Una vez más dejó las preguntas de lado, decidiendo que todavía no disponía de suficiente información para actuar adecuadamente. Tomó un poco de café y se preparó para un segundo intento con Jesse Mitford en la sala de interrogatorios, pero antes sacó el teléfono. Todavía conservaba el número de Rachel Walling del caso de Echo Park.

Hizo la llamada, preparado para que ella hubiera cambiado de número. No obstante, el número seguía funcionando, pero cuando oyó la voz de Rachel era una grabación que le decía que dejara un mensaje después de la señal.
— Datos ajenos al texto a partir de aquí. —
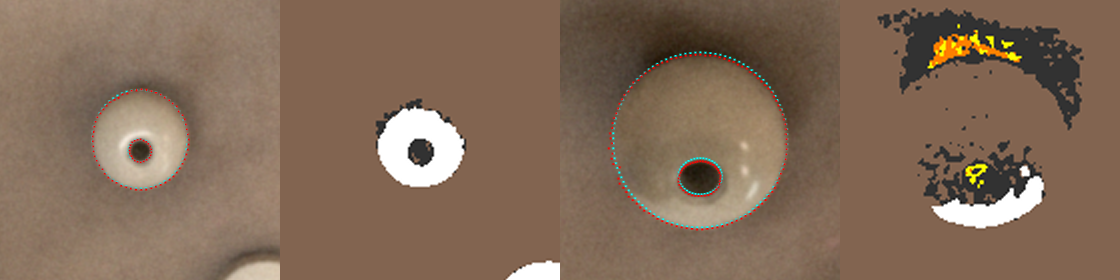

– Soy Harry Bosch -dijo-. He de hablar contigo de varías cosas y quiero recuperar mis cenizas de cigarrillo. Esa escena del crimen es mía.

Colgó. Sabía que el mensaje la molestaría, quizás incluso la pondría furiosa. Sabía que estaba inextricablemente abocado a una confrontación con Rachel y el FBI que probablemente no era necesaria y que podría evitarse con facilidad.

Aun así, Bosch no supo contenerse. Ni siquiera por Rachel y el recuerdo de lo que los había unido. Ni siquiera por la esperanza de un futuro con ella, que todavía llevaba grabada como un número en el teléfono móvil de su corazón.